Statistical analysis
Experimental data were statistically processed with GraphPad Prism 9.0 (GraphPad Software; San Diego, USA), and all data are presented as mean ± s.e.m., and comparisons between two independent samples were performed using an unpaired t-test; comparisons between multiple groups were performed with one-way analysis of variance (ANOVA) and two-way ANOVA, and 0.05 was considered statistically significant.
Results
Changes of GLP-1 and ANP in the plasma of clinical patients
Plasma samples were collected from more than 160 clinical patients from 2021 to 2022 (provided by Affiliated Hospital of Yanbian University). Clinical studies have demonstrated that patients with ACS have high levels of ANP and BNP, and ACS is divided into STEMI, NSTEMI, and UA (15). There was no significant difference in the concentrations of ANP and GLP-1 among the three groups (STEMI, NSTEMI, and UA) (Table 1). The levels of GLP-1 in patients with ACS were significantly higher than those in controls (vs control, P = 0.0150; Table 1), but the levels of ANP and NT-proBNP in plasma were significantly lower than those in controls (vs control, P = 0.0002; Table 1), indicating the opposite effect of GLP-1 and ANP.
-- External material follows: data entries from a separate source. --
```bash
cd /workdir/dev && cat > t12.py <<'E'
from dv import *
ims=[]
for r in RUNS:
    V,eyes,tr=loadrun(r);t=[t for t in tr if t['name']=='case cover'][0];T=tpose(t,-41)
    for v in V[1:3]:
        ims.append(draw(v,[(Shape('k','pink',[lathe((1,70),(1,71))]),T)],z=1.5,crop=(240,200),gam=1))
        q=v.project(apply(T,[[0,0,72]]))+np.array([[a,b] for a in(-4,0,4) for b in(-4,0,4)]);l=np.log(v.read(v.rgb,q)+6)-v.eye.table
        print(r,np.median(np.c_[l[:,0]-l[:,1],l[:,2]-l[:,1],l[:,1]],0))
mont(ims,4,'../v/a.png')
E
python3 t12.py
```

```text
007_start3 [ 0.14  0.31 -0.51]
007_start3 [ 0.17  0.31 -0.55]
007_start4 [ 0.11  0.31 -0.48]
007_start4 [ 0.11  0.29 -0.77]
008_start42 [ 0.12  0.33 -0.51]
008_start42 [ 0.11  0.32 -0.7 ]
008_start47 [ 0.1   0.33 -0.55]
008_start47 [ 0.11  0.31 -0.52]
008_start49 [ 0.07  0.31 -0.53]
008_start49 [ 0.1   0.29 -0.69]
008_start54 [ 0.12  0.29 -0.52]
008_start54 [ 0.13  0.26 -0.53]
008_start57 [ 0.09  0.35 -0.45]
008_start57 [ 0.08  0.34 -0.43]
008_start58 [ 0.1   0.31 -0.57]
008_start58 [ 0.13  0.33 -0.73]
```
Clinical patient’s plasma each index.
Control (n = 16) | UA (n = 62) | STEMI (n = 64) | Non-STEMI (n = 21) | P | ||
---|---|---|---|---|---|---|
BMI (kg/m2) | BMI < 25 | 12 (75%) | 31 (50%) | 43 (67.2%) | 13 (61.9%) | ns |
BMI ≥ 25 | 4 (25%) | 31 (50%) | 21 (32.8%) | 8 (38.1%) | ||
Gender | Men | 10 (62.5%) | 29 (46.8%) | 36 (56.3%) | 13 (61.9%) | ns |
Women | 6 (37.5%) | 33 (53.2%) | 28 (43.8%) | 8 (38.1%) | ||
Age (years) | <65 | 14 (87.5%) | 29 (46.8%) | 28 (43.8%) | 10 (47.6%) | 0.0308 |
≥65 | 2 (12.5%) | 33 (53.2%) | 36 (56.3%) | 11 (52.4%) | ||
Diabetes mellitus (%) | N/A | 4 (28.6%) | 20 (32.3%) | 22 (34.4%) | 7 (33.3%) | ns |
12 (75%) | 42 (67.7%) | 42 (65.6%) | 14 (66.7%) | |||
Hypertension (%) | N/A | 3 (18.8%) | 3 (35.5%) | 32 (50%) | 13 (61.9%) | ns |
13 (81.2%) | 25 (64.5%) | 32 (50%) | 8 (38.1%) | |||
NT-proBNP (pg/mL) | 68.45 ± 36.38 | 153.4 ± 367.4 | 4230 ± 5827c,e | 2705 ± 5121a,d | <0.0001 | |
Normalized ANP | 26.12 ± 10.30 | 34.38 ± 18.81a | 36.29 ± 15.83b | 37.96 ± 26.52a | 0.0150 | |
Normalized GLP-1 | 293.6 ± 164.8 | 100.2 ± 108b | 74.1 ± 65.96b | 76.8 ± 40.69b | 0.0002 |
Continuous data are presented as mean ± s.e. P < 0.05 is considered statistically significant. Values in bold:
aP < 0.05, bP < 0.01, cP < 0.001 vs control; dP < 0.05, eP < 0.001 vs UA.
NSTEMI, non-ST-segment elevation myocardial infarction; STEMI, ST-segment elevation myocardial infarction; UA, unstable angina.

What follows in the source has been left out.